2023 Update

This is a personal blog started in 2011. It is no longer active, updated, or maintained. Unfortunately, it appears that I've also irreparably broken some of the links by accident.

03 December 2015

too dry to cry

Content/TW: Gun violence, mass shooting, detailed discussion of ableism and racism (especially against Black and Brown people) surrounding such events, mention of sexual violence, occasional swearing. 

Edit (30 June 2016): I have removed a small section of this post that overall was not relevant to its main points of discussion and did not need to be included.

I haven't written nearly as frequently for Autistic Hoya in the last two years or so as I did for the first few years that this blog existed. It seems that the few times I interrupt my long absences here now are most often for devastating news -- for writing flowing straight from my pain, and sometimes my anger, and often quite a bit of both.

Today, there is too much. Too much.

Today, the top news story in the U.S. is the hours-long mass shooting at the embattled Inland Regional Center in San Bernardino, California. The Inland Regional Center is responsible for providing and coordinating community-based services to over 31,000 people with developmental disabilities (likely including many autistic people) in San Bernardino and Riverside Counties east of Los Angeles. At last count, 14 people are estimated to be killed and 17 additional injured. The shooting went on for hours. So far, we know that the shooting happened inside one of the buildings, at a county-wide event honoring healthcare professionals. We don't know who specifically the attackers targeted because the victims haven't been publicly identified yet. Police have counted three suspects -- two men and a woman.

I learned about the shooting while it was still happening. I was in class.

TASH is hosting its annual conference in Portland, Oregon right now. A friend told me the conference is reeling.

My email inbox has exploded with messages on disability lists reacting in real-time to the attack.

Every time I glance at my phone, I see more news updates scrolling across the mobile browser, telling me police have killed two suspects, are searching an apartment for possible explosives, won't release identities of the dead until next of kin are notified, are speculating about motive.

My Facebook news feed is equal parts horror and disgust and fear and sorrow and anger and brokenness and fragility from this community, these many fractured communities, where I have learned to live and love and suffer and often, to cry.

***

I was going to use "Anti-ableist ways to respond to today's ongoing tragedy in San Bernardino" as the title for this blog post. But it sounds too artificial. Too prepared. Too hollow.

I wanted to write this because I can't stay silent. I can't. Not when those struggling alongside us, those attempting to practice allyship, those not directly impacted by ableism want to know what to say or do. How to react.

We have a saying in culturally autistic spaces -- "I need help reacting to something."

I do. It's nameless things dismantled all over again.

Minneapolis. Chicago. Beirut. Yola. Kano. Baghdad. Paris.
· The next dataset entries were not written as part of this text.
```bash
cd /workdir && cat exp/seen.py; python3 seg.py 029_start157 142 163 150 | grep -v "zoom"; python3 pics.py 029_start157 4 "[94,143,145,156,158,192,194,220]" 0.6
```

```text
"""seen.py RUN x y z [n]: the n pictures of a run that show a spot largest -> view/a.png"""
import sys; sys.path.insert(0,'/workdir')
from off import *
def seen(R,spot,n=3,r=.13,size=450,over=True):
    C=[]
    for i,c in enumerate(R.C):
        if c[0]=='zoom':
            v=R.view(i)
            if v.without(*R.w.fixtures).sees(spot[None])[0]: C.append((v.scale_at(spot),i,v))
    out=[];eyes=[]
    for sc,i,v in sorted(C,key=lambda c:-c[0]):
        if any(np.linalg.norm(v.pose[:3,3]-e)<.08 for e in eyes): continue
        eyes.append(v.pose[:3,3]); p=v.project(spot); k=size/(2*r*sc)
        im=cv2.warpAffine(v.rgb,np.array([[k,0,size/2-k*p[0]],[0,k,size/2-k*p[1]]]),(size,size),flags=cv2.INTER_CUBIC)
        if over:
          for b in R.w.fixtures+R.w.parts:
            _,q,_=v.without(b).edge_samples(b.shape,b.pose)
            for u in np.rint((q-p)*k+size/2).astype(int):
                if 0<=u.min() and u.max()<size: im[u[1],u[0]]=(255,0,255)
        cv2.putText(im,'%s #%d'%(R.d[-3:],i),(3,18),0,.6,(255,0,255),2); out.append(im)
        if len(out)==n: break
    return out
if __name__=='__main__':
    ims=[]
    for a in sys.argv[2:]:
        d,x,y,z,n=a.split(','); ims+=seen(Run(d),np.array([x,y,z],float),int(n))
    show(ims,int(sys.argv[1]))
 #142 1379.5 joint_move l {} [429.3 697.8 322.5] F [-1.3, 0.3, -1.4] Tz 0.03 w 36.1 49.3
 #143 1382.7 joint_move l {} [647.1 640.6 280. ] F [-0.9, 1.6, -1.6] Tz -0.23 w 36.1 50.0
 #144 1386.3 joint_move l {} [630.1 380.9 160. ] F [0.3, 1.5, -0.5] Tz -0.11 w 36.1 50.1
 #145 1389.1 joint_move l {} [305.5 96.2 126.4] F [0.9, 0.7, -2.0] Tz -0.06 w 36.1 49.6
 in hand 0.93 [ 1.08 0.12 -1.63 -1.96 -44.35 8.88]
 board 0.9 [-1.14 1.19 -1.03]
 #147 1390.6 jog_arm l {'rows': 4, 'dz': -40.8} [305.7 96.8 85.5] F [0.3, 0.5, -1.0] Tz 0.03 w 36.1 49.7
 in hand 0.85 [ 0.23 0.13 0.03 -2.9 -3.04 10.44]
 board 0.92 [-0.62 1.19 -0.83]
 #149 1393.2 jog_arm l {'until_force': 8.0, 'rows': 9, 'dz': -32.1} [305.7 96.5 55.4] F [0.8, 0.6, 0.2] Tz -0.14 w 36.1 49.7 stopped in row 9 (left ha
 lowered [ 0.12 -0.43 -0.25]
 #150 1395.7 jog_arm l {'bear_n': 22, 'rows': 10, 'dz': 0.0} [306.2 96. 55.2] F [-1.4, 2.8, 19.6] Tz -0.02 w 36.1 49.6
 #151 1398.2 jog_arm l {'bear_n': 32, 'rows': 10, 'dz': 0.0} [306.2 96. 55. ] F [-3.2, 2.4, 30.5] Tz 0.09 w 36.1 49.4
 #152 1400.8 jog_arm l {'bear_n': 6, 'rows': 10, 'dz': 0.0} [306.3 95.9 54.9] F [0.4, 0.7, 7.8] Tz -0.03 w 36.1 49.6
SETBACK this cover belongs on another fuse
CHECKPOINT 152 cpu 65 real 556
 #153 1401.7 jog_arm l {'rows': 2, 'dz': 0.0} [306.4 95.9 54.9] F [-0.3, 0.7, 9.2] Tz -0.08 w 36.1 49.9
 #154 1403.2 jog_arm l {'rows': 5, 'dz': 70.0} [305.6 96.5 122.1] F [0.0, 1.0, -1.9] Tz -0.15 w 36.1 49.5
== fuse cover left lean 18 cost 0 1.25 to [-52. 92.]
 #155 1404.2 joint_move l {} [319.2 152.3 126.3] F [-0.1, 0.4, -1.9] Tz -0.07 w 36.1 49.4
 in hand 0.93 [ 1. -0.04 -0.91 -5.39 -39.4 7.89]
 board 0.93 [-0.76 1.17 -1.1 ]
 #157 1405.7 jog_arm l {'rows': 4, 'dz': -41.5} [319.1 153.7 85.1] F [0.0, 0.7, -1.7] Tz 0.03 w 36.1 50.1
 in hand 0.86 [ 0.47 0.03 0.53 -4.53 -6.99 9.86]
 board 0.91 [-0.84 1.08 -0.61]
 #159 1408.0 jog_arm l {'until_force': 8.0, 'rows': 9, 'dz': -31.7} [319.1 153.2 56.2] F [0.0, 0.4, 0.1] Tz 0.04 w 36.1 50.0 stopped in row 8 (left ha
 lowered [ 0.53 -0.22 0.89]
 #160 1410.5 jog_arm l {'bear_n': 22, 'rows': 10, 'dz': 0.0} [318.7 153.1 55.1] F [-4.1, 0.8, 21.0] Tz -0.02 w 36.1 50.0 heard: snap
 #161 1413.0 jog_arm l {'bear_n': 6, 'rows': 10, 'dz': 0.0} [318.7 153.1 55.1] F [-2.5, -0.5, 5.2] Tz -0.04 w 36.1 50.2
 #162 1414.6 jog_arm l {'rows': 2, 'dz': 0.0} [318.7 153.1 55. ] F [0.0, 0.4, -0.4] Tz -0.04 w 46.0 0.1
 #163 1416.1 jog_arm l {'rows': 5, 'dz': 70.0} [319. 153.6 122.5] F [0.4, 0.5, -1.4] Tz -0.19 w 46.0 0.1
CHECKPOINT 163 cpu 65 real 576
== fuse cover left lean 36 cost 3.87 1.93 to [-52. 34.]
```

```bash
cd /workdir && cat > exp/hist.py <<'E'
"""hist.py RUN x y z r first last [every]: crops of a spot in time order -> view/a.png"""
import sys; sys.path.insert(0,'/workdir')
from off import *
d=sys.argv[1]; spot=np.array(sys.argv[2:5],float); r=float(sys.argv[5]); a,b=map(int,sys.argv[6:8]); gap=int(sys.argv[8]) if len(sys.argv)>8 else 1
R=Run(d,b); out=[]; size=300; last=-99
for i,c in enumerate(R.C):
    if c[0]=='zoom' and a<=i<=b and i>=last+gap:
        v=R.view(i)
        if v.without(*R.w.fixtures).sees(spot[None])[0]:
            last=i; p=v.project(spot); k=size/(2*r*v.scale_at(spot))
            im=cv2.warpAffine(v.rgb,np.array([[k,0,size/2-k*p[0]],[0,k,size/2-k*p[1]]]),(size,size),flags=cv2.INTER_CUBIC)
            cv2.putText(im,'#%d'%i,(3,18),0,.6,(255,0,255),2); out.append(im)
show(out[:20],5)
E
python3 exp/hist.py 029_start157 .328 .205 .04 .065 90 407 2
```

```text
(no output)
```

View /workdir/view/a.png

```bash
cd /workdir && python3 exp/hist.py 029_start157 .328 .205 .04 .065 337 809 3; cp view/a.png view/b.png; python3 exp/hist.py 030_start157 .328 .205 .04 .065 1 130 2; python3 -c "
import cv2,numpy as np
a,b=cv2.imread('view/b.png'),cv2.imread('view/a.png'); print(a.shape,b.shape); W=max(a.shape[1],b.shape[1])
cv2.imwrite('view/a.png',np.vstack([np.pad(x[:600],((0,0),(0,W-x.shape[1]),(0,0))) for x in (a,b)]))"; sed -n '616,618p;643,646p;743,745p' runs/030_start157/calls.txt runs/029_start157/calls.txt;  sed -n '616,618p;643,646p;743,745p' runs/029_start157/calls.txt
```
Colorado Springs.

Now San Bernardino.

I can't. I just can't.

The trouble is, it's less that I can't react than that I'm crashing from trying to react to too many things all at once. Made it home from school in the rain. One load of laundry done. Dinner for four made, eaten. Dishes washed, put away. Old exam questions pondered, discussed with fellow classmates. Emails sent. All while forcing myself not to feel too much. Not to think. Just to act. Follow a script. A routine. Forget I am real. Forget I inhabit this taut and trembling flesh.

This is empathy overload. This is emotional shutdown. This is autism.

***

There was a news article earlier today quoting someone from the FBI describing the attackers as "Americans, not terrorists." Somehow totally missing the complete irony of just how full of terrorists the U.S. always has been and continues to be, in both state sanctioned and individual forms.

Our country is steeped in violence. For the vast majority of us in the U.S. who are not Indigenous or Native, we live on stolen, colonized, occupied land.

In our Property class in law school today, a student objected to the concept of adverse possession (when someone can gain ownership of someone else's land/real estate simply by occupying it for a long time without the owner's permission), saying, "But this is America!" And a number of us responded that, well, nothing could be more American than taking someone else's land. After all, that's how this country was built.

Not too far from our school, there was a rally today at Ruggles Station against police terrorism targeting low-income Black and Brown communities, as we have learned of the police murders of more unarmed Black men -- Jamar Clark in Minneapolis last month and Laquan McDonald in Chicago last year, whose death was videotaped and covered up by not only the police department but its commissioner and the city's mayor.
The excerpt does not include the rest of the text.